The End of East
Lee’s book, first published in Canada by Knopf as a “New Faces of Fiction” novel, is her first novel, full of promise. Perhaps the story of three generations of the Chans, Chinese immigrants to Canada, is autobiographical, but it’s not a happy read. The cultural isolation caused by racist governments never is.
Seid Quan arrives in Vancouver in 1913 at eighteen hoping to make a good life for himself. He begins his life in Canada, returns to China to find a wife, spends a few happy weeks with her, then it’s back to Canada to scrimp and save so that he can pay head tax to bring her and his son to live with him. Quan dreams of his family being together, but when his son finally arrives, aged fifteen, they are two strangers. It’s heart-rending to read that passage.

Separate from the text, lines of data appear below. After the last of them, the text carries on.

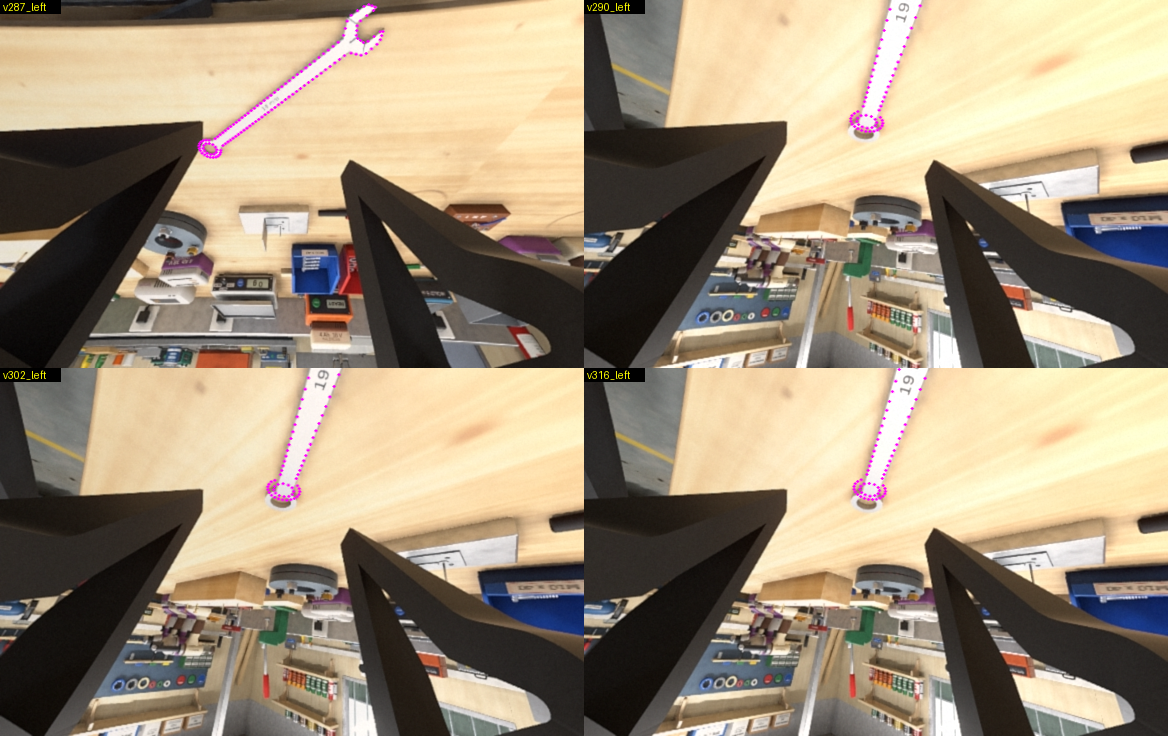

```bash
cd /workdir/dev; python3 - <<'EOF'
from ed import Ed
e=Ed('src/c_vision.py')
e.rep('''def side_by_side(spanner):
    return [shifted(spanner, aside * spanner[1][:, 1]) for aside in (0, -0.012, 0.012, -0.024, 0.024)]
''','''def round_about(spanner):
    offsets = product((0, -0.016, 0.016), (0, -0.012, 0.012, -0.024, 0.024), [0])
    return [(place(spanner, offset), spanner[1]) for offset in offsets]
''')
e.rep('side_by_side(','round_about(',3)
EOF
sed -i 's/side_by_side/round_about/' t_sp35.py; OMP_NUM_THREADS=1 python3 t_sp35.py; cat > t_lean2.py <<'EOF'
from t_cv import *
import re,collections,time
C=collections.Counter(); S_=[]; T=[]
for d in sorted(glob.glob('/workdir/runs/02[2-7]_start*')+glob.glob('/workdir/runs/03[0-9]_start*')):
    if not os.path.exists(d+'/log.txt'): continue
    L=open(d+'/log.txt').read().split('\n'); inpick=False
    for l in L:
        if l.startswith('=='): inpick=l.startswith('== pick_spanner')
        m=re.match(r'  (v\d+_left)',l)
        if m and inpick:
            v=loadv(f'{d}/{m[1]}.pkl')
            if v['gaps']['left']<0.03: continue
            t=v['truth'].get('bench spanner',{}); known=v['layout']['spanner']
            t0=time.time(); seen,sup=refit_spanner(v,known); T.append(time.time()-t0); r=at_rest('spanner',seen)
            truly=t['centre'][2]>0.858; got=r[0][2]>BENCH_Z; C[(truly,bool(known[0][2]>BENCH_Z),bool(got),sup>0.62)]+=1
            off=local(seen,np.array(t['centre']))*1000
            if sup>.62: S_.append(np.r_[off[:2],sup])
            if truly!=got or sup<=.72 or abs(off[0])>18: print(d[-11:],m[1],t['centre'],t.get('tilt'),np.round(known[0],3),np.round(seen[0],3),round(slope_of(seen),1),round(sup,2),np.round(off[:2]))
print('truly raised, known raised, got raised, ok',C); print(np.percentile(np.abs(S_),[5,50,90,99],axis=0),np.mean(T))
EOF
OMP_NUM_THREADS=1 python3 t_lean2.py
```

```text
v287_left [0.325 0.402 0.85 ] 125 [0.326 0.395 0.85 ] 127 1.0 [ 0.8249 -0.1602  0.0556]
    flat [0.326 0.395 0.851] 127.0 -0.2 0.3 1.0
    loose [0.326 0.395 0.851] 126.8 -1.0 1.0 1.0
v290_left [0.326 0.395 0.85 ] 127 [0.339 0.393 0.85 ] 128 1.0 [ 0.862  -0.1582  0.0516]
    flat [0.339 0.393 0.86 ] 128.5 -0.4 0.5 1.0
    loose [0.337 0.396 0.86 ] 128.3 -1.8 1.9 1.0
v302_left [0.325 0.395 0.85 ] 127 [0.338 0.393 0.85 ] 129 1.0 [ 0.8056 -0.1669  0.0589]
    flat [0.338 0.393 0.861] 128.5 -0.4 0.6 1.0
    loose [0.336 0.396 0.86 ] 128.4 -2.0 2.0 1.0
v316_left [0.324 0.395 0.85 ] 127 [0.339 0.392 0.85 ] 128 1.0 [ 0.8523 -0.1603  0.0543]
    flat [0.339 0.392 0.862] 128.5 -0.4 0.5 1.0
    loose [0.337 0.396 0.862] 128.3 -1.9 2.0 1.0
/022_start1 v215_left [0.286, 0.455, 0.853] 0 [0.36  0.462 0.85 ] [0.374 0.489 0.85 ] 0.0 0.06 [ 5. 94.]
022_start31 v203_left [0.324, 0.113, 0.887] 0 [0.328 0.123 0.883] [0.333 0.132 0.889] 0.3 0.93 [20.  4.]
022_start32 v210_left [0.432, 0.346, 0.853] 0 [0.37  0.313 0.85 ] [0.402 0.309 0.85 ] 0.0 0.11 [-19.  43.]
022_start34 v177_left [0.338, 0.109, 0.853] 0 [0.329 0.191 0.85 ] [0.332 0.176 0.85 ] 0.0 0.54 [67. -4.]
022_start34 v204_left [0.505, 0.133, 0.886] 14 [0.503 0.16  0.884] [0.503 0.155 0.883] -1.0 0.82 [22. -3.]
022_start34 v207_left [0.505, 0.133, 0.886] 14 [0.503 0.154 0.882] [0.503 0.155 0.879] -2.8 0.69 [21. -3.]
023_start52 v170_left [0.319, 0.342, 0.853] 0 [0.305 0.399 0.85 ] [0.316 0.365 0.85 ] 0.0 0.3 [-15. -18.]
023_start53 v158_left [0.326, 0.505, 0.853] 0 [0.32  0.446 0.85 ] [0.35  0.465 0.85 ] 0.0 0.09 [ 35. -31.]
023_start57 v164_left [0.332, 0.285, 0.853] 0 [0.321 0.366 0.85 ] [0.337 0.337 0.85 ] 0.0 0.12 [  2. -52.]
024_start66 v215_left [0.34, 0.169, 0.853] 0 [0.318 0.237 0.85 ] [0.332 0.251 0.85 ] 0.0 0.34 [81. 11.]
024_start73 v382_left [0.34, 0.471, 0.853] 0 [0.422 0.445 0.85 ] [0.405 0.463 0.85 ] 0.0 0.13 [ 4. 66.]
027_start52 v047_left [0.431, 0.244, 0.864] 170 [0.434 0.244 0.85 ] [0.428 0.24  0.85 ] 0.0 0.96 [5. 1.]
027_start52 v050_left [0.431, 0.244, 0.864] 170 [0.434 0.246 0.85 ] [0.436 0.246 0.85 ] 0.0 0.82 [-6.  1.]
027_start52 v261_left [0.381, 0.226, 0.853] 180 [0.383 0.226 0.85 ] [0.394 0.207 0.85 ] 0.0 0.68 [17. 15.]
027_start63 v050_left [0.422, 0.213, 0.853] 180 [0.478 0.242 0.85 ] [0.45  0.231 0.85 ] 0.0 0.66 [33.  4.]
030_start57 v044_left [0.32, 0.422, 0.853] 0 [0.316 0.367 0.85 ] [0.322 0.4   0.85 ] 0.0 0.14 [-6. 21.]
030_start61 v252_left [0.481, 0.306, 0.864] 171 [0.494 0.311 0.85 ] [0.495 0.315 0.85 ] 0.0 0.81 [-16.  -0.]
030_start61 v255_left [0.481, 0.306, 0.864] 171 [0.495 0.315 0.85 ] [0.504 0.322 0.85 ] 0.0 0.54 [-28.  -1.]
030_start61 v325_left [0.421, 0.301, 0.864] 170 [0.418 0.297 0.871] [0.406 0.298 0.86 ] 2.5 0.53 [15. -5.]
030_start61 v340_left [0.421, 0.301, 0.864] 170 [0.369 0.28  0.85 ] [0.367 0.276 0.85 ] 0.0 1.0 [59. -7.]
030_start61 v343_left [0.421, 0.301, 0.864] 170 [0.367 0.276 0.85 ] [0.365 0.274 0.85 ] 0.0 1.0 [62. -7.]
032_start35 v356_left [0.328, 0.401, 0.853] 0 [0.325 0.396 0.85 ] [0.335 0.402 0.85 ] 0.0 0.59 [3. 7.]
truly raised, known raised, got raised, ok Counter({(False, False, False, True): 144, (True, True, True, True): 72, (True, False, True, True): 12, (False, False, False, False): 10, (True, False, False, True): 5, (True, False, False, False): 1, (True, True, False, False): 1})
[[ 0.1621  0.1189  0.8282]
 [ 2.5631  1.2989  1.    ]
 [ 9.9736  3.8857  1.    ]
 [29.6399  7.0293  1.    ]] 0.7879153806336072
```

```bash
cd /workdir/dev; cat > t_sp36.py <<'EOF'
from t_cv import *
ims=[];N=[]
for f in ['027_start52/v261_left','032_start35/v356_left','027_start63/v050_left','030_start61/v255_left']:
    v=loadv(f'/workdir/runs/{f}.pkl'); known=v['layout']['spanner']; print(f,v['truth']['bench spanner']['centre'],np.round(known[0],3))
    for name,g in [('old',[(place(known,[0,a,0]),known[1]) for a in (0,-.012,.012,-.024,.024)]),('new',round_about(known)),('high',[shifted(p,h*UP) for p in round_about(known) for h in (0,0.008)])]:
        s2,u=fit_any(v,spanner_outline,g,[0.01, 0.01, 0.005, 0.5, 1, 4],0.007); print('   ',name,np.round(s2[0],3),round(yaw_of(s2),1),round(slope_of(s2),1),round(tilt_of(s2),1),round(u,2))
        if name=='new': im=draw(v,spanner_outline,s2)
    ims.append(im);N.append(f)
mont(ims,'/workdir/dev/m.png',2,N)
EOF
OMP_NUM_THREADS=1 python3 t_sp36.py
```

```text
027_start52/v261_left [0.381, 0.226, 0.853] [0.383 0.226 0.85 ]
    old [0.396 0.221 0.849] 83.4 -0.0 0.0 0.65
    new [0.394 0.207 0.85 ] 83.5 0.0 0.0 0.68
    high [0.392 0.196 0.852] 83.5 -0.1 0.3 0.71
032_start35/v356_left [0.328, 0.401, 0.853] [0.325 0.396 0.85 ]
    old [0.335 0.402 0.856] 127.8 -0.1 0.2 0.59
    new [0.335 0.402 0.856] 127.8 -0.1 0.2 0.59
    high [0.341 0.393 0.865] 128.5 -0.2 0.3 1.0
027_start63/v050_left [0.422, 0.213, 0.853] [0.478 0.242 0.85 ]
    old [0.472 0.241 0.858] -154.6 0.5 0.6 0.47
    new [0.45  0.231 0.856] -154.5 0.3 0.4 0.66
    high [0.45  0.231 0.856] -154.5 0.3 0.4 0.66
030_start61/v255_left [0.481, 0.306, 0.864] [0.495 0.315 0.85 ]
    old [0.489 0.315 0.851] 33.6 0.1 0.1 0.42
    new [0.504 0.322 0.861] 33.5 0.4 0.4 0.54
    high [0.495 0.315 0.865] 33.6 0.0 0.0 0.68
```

As he works and waits, Seid Quan lives like a hermit in China Town, and his steady habits and determination find him working his way into a barber’s shop. He remains there for the rest of his life, saving for his wife and son, earning enough for a little house and garden away from China Town. He is respected for his determination and his discipline, but he is lonely, for his wife and son will always be close, and the family he longed for will never be his – those years apart prevent it.
The book has a present-day narrator, the mixed up young Chinese-Canadian granddaughter, who takes us between the past hell of her dreadful family life, her present hell of a life and of her grandfather’s and father’s lives. The weave didn’t quite work for me; I ended up with little sympathy for anyone except the grandfather. However, it’s a fascinating book and worth reading.